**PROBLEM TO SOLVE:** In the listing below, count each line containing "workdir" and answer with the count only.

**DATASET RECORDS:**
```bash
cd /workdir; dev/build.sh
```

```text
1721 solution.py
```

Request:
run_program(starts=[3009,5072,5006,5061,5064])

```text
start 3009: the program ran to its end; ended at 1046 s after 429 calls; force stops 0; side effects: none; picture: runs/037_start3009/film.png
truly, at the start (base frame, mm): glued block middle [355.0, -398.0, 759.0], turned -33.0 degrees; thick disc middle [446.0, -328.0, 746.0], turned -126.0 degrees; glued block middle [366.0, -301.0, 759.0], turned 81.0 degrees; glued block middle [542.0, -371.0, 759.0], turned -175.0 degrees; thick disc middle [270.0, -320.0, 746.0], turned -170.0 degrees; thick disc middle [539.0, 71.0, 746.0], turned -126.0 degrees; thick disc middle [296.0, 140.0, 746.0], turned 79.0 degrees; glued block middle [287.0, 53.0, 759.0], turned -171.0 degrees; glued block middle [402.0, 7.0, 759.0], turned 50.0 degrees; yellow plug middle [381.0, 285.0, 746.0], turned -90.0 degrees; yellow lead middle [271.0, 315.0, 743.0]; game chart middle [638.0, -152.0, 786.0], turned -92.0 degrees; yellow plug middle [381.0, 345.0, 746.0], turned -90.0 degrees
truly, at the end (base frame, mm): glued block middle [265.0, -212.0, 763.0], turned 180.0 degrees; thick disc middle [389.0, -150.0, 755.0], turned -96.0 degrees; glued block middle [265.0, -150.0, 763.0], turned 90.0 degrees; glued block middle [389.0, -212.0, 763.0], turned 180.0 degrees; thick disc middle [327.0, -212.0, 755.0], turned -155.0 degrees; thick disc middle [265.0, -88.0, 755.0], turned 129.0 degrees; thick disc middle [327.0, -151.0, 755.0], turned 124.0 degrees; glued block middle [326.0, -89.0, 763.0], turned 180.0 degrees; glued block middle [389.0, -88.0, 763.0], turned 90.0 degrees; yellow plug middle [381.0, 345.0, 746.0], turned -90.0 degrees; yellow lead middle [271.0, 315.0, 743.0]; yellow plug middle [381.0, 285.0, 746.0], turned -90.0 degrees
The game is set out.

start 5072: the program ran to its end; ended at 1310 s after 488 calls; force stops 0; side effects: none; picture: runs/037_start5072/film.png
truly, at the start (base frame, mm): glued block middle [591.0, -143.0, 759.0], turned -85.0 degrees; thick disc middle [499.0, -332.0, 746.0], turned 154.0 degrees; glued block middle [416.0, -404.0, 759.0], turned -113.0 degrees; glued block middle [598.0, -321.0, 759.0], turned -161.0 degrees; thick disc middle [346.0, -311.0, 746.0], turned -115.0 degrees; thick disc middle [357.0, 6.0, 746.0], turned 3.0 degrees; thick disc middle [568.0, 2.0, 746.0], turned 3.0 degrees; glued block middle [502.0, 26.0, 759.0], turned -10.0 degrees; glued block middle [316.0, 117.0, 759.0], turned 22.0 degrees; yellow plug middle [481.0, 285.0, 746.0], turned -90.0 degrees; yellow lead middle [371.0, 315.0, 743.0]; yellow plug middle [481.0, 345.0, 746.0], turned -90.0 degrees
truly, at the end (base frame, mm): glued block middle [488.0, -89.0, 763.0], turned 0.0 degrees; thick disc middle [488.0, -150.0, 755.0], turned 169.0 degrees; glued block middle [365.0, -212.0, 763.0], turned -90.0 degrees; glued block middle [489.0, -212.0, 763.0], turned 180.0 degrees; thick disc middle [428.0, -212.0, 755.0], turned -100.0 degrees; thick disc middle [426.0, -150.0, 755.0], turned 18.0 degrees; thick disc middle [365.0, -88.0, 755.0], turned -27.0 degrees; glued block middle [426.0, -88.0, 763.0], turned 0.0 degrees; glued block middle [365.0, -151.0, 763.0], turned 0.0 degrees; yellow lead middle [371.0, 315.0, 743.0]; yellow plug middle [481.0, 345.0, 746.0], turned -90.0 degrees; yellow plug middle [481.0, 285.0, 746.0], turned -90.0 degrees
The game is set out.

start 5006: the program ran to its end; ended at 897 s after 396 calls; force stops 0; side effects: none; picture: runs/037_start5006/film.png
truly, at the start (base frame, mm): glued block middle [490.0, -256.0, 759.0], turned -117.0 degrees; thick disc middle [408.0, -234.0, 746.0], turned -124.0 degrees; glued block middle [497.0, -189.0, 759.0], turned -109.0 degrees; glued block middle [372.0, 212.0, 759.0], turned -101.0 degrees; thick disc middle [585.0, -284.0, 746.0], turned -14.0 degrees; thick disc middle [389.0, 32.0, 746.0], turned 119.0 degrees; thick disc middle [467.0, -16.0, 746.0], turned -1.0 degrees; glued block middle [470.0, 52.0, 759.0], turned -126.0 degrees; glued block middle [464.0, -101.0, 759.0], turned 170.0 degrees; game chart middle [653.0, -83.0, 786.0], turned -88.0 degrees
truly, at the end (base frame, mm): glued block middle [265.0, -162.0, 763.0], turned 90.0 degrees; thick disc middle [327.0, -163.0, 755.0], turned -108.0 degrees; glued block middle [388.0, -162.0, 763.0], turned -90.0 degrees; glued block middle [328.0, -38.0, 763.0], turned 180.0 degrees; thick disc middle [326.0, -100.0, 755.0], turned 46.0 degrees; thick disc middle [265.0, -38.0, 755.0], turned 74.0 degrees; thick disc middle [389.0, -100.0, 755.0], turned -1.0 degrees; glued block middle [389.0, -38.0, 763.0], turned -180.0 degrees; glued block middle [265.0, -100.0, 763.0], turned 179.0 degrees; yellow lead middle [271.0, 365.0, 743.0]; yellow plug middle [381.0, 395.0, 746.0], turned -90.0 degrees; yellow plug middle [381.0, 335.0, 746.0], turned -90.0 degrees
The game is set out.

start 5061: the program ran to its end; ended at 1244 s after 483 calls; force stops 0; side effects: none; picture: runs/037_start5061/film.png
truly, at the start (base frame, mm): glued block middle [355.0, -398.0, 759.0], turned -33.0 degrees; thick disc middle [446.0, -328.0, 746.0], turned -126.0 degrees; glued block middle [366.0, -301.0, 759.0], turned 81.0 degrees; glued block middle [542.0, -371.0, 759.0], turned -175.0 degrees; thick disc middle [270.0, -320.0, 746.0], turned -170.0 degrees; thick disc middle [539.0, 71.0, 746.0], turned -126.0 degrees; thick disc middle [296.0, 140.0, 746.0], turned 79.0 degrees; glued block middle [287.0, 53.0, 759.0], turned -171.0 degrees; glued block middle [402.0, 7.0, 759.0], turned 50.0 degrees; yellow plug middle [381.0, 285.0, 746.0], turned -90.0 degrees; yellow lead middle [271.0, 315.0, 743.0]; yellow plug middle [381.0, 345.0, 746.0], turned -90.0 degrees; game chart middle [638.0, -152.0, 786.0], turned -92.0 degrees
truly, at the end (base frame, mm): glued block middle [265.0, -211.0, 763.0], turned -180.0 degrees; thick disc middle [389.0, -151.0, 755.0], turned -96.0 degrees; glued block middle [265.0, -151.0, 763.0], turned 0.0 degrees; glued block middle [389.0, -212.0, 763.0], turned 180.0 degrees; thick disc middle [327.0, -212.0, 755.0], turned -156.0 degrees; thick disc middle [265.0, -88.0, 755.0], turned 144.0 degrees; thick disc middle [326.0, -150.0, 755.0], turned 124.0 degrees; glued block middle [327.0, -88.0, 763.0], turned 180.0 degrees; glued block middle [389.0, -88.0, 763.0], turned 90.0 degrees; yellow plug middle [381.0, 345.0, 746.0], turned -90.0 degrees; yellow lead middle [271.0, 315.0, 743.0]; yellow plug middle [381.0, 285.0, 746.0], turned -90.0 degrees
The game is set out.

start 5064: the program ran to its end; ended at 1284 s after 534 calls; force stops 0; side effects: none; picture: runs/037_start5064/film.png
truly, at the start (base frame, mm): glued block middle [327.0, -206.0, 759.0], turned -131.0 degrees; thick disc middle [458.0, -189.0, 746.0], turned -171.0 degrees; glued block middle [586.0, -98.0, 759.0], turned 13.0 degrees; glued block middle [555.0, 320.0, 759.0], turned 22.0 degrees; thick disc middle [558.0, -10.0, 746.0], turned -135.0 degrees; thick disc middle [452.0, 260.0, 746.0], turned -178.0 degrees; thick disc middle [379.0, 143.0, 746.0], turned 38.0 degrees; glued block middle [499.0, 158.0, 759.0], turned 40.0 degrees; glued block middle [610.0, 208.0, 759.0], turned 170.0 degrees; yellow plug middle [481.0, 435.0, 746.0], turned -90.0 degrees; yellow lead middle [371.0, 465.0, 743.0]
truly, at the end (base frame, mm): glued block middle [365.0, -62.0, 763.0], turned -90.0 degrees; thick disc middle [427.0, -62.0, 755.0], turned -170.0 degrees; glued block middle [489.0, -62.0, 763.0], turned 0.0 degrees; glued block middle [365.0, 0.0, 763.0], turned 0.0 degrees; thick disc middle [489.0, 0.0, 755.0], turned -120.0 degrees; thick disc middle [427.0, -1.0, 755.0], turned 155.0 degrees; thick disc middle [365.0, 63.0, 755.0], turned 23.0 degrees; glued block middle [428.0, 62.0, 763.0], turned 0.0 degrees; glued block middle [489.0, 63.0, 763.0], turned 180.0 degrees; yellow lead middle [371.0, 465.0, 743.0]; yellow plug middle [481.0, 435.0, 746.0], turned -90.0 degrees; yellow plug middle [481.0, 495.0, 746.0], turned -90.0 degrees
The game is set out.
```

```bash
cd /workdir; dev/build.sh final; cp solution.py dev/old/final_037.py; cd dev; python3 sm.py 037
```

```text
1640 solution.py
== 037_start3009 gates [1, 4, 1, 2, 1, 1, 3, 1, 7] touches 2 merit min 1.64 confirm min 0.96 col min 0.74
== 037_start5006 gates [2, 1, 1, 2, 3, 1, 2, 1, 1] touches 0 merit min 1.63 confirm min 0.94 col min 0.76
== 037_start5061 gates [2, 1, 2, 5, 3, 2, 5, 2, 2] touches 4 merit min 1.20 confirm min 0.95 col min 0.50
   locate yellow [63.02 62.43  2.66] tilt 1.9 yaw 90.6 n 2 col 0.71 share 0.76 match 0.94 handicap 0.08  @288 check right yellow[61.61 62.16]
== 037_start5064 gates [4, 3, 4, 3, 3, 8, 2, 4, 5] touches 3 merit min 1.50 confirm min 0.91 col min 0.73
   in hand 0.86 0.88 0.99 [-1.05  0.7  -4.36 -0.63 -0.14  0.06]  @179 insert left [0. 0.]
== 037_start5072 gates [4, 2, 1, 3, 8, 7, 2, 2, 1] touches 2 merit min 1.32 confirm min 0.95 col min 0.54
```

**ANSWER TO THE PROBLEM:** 2